Atsumu begins to realize that who he is is not a permanent thing; he is made and remade endlessly. Atsumu is at once exactly who he was at age six, at age fifteen, at age twenty-five, at an age he hasn’t met yet. Atsumu is simultaneously none of those things, and only lives in the space between the bed and Kita’s heated skin.

 

▪️▪️▪️

 

It’s like this: Atsumu has grown a lot over the past week. It’s enough for it to leave him confused and uneasy, despite the fulfilling conclusion it helped him reach. But, Atsumu is an adult, and he needs space to grow. Even though the plains and hills of Hyogo feel like the perfect place to reconnect with who he is, it’s not enough.
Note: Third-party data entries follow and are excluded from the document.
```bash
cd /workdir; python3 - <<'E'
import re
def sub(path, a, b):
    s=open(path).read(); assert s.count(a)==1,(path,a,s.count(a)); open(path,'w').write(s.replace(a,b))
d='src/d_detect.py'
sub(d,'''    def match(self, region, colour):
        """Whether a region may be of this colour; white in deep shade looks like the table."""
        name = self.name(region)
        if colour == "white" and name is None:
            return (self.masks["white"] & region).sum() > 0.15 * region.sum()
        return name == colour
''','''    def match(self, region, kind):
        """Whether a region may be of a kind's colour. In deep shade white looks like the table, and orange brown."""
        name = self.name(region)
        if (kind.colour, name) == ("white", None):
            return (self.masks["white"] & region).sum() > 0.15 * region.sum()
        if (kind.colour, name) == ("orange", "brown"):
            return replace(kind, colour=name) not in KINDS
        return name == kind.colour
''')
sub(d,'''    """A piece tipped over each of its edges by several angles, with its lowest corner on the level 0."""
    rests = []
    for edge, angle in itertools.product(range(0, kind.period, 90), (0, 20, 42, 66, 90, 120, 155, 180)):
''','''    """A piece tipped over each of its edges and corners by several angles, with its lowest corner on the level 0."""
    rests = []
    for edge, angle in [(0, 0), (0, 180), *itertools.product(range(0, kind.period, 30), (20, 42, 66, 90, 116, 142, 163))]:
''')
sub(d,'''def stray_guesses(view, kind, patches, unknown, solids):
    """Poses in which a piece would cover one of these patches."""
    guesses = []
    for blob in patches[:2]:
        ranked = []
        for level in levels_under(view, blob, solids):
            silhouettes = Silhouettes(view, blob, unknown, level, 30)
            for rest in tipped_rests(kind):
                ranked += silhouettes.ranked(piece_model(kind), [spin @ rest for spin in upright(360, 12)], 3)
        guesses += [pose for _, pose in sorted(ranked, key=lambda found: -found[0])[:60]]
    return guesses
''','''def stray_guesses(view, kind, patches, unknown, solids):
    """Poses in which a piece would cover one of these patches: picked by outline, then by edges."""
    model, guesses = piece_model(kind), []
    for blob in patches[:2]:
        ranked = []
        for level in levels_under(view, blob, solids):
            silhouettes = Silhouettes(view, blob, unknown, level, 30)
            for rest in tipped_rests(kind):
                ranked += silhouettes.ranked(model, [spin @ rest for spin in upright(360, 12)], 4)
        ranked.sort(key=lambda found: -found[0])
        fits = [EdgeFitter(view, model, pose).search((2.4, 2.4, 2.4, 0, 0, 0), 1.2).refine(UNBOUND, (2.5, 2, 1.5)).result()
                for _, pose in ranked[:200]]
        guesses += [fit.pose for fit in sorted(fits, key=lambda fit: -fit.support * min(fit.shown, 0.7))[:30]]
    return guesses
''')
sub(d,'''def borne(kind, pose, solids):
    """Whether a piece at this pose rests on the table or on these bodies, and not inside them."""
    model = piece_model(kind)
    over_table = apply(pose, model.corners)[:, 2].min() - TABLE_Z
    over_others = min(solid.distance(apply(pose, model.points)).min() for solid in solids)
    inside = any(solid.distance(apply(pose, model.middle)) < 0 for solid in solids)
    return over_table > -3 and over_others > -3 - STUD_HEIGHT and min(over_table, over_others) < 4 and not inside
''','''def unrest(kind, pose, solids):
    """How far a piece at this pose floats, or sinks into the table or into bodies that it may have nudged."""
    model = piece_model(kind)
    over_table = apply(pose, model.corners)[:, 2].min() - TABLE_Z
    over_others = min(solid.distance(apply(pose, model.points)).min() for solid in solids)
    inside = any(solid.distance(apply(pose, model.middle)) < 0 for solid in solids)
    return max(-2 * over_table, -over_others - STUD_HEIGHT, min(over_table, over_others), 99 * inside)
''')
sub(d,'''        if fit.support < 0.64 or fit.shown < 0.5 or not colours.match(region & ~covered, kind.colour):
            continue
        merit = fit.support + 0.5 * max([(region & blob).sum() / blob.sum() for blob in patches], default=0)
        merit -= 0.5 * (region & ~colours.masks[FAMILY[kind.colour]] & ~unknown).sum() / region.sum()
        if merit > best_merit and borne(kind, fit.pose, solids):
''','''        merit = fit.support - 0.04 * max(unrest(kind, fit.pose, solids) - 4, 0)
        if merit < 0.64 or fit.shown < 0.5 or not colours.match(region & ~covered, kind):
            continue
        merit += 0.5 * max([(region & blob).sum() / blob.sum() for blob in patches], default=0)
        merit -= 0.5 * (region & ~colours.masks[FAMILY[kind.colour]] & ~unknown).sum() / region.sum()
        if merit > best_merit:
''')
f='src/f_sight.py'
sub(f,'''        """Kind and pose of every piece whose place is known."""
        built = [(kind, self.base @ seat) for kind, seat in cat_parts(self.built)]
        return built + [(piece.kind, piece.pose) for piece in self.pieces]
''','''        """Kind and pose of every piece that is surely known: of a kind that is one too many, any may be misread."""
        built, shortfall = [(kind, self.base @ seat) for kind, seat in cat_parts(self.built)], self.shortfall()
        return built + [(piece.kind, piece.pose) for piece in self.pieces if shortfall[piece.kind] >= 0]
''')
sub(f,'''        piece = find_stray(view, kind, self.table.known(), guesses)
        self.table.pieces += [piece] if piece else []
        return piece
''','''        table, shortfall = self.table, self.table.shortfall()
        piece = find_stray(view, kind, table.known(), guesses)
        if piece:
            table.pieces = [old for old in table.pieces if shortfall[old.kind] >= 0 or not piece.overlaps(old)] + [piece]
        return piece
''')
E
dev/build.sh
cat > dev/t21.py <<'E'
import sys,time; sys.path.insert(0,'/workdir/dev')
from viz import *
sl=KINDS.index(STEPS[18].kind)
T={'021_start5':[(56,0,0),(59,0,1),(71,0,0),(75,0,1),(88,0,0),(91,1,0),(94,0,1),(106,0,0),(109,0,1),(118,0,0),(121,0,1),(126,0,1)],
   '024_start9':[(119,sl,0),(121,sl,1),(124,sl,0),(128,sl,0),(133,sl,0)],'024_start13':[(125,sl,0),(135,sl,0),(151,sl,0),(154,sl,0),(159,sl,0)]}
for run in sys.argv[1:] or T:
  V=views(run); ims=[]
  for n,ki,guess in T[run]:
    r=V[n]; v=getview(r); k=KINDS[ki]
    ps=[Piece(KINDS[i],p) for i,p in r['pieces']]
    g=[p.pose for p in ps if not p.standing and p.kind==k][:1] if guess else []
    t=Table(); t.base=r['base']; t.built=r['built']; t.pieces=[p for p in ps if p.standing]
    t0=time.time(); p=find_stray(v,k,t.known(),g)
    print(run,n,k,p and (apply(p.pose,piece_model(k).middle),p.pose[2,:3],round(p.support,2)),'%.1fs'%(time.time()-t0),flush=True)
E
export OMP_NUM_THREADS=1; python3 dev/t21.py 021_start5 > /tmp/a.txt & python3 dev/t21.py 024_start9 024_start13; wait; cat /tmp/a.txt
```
The place where his healing can begin is at Atsumu’s shared apartment, with the people he sees daily, with the family he hasn’t visited in some time. 

 

Kita has sorted through the old box of emotions and laid the pieces out, glued some back together, labelled them, and given them back to him with gentle hands. Wisdom and guidance pushed Atsumu to take the first step to acknowledge the shards, but he has to build the bigger picture alone. A flicker of pride lights in his chest; he is happy with himself and his decision. He feels more adult than he ever has. 

 

It isn’t goodbye when they make out slowly in the kitchen, nor is it a vague see you around when Kita drops him off at the train station. He'll be back, maybe sooner than he expects. They’re grown up now, and Atsumu doesn’t feel so bad as the train pulls away and Kita blows a kiss at him through the window. 

 

His first love, and it makes him feel alright. They’ll be okay.